Status Offenses

Status offenses are noncriminal acts considered wrongful or chargeable only when committed by a minor. They involve restrictions placed on minors so they will be more likely to attend school, return home at a safe hour, or avoid using nicotine, alcohol, or illegal drugs. Juveniles charged with a status offense:

  • are accorded the same due-process rights as a juvenile accused of a crime.
  • have a formal juvenile record if the court decides during its adjudication (guilt or innocence) phase that the youth committed a status offense. This type of record sometimes can be expunged from the court’s files when the juvenile reaches the state’s age of majority.
  • are possibly assigned a risk factor by the court. In other words, once a juvenile is found to have committed one status offense, if that juvenile comes before the court accused of another status offense or a crime, his or her risk factor for being a repeat offender may justify a stricter punishment in the second case.

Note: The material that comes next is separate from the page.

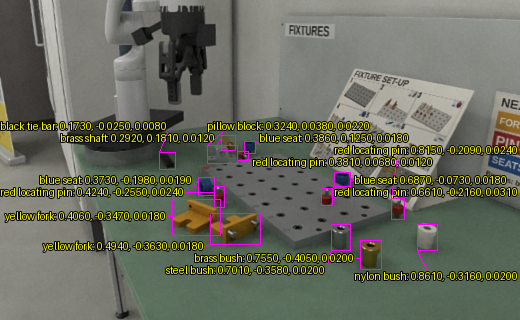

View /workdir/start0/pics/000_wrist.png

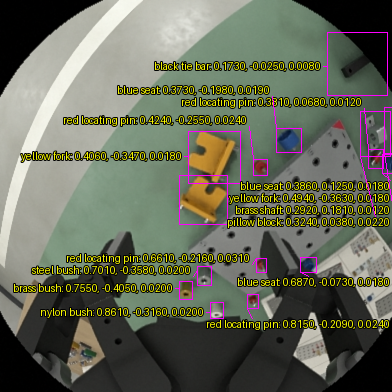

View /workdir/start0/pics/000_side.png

The Most Common Juvenile Status Offenses

Though the laws governing status offenses vary from jurisdiction to jurisdiction, virtually all states and municipalities have laws addressing:

  • Curfew violations—These laws prohibit minors from being outside without an adult during certain hours. Many jurisdictions have different time restrictions based on the age of the minor, with greater limitations for younger persons.
  • Truancy—Most localities make it a juvenile offense to miss or skip school without a valid reason, regardless of whether the minor has parental permission to do so.
  • Possession or use of tobacco—Federal law bans the use of tobacco products by anyone under the age of 18. Many states have even stricter laws.
  • Possession or use of alcohol—Typically referred to as a “minor in possession” offense, such laws govern the use of intoxicating beverages by persons under the age of 21.
  • Running away from home—A few states have laws allowing persons under the age of 18 to be charged for leaving home without permission and staying away from home overnight.
  • Being “ungovernable”—A minority of states make it a crime for a person under the age of 18 to engage in regular patterns of disobedience, typically including such behavior as using alcohol or tobacco at home or repeatedly running away.


When a juvenile court finds that a youth has committed a status offense, a number of possible punishments may be imposed, which vary from state to state:

  • The juvenile may be given deferred adjudication—This means there will be no formal probationary oversight and no formal ruling that the juvenile committed a status offense, provided the juvenile does not commit another for a specified period of time
  • The juvenile may be placed on probation. A juvenile placed on probation must not commit any further offenses and must regularly check in with court representatives; however, they are allowed to remain living at home with their parents. The length of the probationary period usually depends on the juvenile’s prior appearances before the court or the severity of the current offense. If a juvenile on probation commits another offense, they may face further punishment, including placement at a state school or locked facility.
  • Other penalties—Other common penalties for status offense violations include mandatory counseling or education classes, placement in a foster home or group home, payment of fines, and suspension of the juvenile’s driver’s license.

The trend over the last few decades has been to punish status offenses without incarcerating minors or placing them in detention, as exposing minors to such conditions can often lead to more serious criminal behavior.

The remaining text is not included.